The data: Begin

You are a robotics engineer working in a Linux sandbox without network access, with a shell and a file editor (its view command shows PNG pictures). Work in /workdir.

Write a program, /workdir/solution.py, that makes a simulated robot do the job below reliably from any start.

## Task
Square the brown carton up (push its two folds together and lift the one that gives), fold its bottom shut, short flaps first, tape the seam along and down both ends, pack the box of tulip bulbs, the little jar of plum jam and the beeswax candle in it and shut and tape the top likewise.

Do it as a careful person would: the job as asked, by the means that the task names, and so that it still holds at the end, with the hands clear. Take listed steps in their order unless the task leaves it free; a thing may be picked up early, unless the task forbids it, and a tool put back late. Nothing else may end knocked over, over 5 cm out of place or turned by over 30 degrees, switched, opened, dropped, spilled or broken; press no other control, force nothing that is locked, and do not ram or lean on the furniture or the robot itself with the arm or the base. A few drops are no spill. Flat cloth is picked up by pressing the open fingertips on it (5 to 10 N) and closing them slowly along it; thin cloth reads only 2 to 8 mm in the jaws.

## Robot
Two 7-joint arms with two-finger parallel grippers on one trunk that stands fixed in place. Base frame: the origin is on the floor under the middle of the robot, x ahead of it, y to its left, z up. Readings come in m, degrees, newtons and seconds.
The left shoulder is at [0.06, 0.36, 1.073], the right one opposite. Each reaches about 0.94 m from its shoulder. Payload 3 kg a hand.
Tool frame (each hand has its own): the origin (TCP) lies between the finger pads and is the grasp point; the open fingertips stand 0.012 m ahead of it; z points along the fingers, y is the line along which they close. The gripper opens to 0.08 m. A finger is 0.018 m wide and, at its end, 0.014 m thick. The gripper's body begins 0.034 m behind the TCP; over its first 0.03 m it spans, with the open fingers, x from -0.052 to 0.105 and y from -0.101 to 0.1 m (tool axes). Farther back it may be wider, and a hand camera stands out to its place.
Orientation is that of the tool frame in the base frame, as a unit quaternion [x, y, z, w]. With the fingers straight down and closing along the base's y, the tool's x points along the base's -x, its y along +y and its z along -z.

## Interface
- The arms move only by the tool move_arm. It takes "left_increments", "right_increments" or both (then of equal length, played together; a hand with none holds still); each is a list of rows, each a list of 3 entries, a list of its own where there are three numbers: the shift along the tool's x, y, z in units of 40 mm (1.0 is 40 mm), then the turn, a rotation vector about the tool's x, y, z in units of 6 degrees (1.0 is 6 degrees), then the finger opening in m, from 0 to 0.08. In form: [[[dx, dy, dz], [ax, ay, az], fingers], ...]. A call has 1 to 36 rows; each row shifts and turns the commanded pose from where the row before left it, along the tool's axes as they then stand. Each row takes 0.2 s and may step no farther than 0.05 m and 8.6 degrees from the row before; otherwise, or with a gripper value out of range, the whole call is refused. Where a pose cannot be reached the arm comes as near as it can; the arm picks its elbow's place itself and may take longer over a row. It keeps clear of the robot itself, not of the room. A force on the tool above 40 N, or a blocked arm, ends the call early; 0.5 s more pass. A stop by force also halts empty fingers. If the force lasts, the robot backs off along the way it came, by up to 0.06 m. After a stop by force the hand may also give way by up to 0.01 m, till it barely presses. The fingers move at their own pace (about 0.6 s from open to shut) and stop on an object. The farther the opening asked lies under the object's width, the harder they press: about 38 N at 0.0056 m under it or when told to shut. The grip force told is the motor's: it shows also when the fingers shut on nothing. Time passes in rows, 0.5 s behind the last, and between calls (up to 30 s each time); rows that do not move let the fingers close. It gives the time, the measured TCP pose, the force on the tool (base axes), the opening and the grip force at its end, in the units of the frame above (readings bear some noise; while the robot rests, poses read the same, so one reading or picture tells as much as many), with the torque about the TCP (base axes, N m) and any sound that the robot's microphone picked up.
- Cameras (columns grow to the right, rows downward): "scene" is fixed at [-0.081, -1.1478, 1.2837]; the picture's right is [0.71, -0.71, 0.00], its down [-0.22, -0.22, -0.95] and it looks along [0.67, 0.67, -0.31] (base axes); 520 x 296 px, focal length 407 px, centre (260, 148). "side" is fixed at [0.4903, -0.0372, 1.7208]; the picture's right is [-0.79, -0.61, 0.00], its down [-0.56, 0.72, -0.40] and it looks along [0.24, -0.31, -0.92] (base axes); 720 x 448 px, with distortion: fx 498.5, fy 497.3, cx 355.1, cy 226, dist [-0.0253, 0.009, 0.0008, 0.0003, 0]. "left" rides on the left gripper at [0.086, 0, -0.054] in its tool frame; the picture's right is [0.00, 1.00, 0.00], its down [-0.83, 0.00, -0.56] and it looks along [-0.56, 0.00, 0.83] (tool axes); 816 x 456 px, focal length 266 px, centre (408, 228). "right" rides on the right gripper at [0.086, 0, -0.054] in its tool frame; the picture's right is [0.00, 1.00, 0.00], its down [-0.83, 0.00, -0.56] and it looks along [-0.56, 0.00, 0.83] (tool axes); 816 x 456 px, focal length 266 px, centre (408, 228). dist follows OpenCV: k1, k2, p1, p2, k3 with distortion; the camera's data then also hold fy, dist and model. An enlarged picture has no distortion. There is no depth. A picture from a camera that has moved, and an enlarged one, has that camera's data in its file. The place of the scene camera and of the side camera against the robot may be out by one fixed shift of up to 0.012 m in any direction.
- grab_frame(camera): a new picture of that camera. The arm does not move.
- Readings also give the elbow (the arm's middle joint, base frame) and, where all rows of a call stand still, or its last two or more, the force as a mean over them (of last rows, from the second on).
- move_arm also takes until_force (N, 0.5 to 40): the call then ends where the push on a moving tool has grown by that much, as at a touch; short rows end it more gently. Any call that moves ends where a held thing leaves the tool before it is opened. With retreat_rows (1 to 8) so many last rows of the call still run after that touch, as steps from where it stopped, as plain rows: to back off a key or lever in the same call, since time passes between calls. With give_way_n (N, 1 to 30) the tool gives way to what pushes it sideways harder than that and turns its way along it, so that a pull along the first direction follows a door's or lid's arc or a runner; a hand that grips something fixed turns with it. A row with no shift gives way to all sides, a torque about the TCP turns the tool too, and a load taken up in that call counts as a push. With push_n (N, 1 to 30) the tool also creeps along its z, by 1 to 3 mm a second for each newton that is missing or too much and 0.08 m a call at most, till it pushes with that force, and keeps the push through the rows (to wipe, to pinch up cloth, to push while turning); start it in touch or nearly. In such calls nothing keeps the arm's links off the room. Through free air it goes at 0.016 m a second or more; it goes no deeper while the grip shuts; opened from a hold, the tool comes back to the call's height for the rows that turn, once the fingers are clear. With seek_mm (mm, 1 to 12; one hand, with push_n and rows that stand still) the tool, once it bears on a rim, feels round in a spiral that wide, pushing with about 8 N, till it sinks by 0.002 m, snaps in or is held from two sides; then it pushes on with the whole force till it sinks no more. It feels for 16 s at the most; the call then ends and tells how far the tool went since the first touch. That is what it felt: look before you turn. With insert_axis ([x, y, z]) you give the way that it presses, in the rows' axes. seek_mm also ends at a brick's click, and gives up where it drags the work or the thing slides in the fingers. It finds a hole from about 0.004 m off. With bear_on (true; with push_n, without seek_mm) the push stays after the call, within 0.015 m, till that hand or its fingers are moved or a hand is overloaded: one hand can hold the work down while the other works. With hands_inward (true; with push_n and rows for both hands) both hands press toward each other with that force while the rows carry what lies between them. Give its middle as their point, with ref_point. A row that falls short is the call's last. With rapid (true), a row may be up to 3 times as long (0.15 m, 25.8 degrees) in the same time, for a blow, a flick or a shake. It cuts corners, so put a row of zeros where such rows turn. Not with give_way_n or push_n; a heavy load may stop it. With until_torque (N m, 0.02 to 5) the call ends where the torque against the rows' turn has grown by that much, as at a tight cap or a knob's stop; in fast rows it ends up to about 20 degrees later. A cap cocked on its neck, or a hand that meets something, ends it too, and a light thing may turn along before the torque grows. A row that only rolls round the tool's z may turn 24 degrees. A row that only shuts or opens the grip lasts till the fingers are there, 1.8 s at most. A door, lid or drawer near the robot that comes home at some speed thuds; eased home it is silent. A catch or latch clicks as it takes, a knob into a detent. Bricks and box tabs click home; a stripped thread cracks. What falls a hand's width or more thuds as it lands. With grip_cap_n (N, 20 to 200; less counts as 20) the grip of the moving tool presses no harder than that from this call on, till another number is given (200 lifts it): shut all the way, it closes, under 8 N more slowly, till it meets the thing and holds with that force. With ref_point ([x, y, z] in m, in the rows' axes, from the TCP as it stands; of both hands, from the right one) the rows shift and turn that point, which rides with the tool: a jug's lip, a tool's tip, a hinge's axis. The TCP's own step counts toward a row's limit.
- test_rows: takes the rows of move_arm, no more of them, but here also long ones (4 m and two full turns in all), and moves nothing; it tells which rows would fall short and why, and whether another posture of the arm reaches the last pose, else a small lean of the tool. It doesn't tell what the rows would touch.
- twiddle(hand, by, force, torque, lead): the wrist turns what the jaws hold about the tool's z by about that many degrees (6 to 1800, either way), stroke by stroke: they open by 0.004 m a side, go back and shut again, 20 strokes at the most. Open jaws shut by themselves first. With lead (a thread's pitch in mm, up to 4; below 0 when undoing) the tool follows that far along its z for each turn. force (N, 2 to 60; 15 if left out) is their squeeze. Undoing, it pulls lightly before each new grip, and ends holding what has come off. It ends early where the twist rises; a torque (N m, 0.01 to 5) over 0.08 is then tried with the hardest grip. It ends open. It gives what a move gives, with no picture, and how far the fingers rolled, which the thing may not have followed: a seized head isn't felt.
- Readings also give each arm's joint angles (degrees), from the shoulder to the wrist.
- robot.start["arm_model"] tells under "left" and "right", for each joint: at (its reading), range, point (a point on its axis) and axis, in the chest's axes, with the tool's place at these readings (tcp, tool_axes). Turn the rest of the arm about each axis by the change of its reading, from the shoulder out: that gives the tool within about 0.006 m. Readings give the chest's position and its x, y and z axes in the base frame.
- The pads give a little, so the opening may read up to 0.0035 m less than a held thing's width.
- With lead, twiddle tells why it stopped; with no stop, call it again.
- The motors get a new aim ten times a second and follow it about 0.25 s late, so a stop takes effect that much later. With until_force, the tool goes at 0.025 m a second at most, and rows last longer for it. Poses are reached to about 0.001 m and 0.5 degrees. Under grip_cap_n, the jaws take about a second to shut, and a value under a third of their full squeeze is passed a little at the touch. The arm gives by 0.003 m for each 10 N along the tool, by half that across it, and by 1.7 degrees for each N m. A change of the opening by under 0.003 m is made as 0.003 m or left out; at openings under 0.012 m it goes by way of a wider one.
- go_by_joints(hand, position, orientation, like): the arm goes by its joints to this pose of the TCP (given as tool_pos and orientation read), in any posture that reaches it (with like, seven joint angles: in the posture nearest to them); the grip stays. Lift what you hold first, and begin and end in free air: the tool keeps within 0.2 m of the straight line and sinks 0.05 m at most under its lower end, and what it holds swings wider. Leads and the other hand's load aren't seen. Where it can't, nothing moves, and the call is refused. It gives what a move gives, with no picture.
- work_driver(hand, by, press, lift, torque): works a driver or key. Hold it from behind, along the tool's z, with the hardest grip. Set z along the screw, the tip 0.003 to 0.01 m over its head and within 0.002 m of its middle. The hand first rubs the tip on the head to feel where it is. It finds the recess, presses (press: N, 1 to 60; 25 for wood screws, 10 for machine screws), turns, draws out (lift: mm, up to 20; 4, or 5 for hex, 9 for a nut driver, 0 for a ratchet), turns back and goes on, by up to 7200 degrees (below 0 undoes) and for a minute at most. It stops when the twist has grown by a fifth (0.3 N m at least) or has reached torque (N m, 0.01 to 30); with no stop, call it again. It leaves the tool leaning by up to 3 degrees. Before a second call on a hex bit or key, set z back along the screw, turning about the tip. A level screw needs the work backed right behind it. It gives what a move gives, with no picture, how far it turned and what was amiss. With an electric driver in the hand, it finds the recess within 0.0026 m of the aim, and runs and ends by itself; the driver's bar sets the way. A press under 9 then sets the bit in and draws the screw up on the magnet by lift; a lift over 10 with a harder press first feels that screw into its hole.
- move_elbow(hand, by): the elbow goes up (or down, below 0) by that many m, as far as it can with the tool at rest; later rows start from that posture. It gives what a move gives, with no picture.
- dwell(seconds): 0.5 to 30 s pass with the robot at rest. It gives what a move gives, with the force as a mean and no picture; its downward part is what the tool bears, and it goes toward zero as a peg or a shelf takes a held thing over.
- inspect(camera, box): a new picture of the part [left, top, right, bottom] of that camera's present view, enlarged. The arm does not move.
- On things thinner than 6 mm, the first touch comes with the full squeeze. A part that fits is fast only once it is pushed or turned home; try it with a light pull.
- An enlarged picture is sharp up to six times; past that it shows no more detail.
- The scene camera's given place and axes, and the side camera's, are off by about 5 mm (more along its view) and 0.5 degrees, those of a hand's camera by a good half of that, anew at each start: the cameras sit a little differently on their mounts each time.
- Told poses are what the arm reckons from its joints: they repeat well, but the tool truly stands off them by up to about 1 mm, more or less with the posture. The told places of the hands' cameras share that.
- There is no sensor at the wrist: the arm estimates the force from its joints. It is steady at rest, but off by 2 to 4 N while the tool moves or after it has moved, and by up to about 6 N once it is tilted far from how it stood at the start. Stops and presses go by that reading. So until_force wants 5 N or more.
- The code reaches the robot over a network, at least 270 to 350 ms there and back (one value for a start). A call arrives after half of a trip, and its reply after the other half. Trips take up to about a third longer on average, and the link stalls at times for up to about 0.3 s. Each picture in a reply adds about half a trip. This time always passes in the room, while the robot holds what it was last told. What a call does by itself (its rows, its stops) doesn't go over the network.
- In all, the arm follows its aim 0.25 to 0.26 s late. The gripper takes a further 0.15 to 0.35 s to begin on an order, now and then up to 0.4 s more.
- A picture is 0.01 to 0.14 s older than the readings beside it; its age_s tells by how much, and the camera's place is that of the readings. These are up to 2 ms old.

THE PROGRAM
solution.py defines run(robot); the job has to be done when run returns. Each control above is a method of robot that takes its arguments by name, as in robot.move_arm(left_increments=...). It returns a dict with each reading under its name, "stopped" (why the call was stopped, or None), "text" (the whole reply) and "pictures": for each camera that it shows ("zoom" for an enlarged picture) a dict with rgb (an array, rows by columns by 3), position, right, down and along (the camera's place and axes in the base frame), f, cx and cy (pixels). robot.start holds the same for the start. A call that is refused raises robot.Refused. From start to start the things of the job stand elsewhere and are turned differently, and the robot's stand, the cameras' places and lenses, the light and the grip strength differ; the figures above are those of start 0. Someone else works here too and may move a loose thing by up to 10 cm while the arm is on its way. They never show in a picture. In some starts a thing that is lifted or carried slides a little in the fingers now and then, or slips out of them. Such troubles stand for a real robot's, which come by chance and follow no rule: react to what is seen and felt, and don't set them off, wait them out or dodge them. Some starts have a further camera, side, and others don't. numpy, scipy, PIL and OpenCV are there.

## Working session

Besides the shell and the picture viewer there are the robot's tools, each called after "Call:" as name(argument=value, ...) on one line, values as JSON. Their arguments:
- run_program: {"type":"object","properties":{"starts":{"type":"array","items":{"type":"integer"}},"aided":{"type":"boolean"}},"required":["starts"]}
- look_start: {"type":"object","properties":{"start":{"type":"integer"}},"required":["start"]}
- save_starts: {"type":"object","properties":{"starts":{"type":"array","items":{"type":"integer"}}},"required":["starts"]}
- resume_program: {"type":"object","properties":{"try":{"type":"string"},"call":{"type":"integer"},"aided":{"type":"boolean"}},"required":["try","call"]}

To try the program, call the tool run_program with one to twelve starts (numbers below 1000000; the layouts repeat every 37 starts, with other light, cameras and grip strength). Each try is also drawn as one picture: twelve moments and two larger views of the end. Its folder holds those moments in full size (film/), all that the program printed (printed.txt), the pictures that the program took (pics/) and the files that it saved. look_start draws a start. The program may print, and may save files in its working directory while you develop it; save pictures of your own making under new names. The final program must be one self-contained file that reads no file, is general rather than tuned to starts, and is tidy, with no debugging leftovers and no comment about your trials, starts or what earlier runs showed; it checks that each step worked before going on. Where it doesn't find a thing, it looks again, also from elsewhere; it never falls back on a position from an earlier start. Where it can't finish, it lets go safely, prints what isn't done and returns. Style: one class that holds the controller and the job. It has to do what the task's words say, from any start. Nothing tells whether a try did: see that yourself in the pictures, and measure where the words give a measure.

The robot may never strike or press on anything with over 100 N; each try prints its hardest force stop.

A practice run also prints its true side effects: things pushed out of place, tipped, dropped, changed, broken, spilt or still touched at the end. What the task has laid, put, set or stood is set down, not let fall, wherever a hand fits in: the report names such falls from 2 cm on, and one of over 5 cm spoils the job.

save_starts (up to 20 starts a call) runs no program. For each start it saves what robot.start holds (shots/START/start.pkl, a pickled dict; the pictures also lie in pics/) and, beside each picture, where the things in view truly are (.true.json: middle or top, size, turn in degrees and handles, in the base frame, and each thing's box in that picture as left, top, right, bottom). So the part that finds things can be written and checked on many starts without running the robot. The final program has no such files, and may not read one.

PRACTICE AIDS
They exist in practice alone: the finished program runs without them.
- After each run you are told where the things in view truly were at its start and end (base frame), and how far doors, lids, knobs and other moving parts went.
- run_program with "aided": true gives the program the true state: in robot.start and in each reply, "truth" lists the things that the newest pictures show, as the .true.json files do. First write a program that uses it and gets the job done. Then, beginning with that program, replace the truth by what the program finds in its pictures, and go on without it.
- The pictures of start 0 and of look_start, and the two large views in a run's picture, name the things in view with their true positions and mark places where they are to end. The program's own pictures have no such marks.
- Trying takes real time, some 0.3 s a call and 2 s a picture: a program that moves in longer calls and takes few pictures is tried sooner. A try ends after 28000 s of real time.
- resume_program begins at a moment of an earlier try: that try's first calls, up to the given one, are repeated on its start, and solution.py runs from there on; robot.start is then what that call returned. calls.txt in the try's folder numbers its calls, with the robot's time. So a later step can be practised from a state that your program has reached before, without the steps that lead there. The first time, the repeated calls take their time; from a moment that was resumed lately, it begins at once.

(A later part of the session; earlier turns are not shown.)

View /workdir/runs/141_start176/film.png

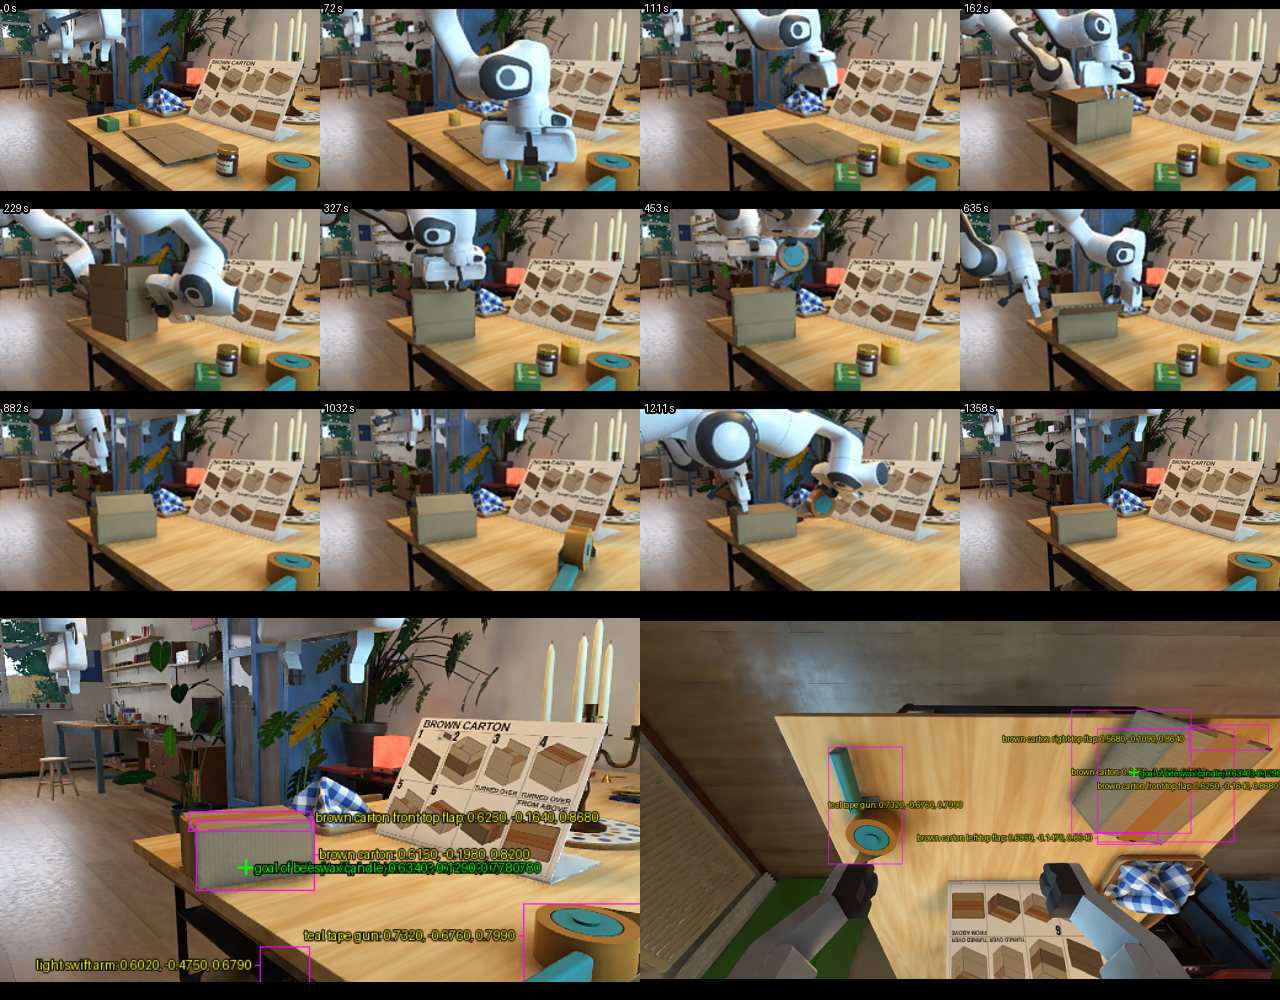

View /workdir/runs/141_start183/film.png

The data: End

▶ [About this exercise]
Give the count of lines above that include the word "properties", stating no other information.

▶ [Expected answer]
4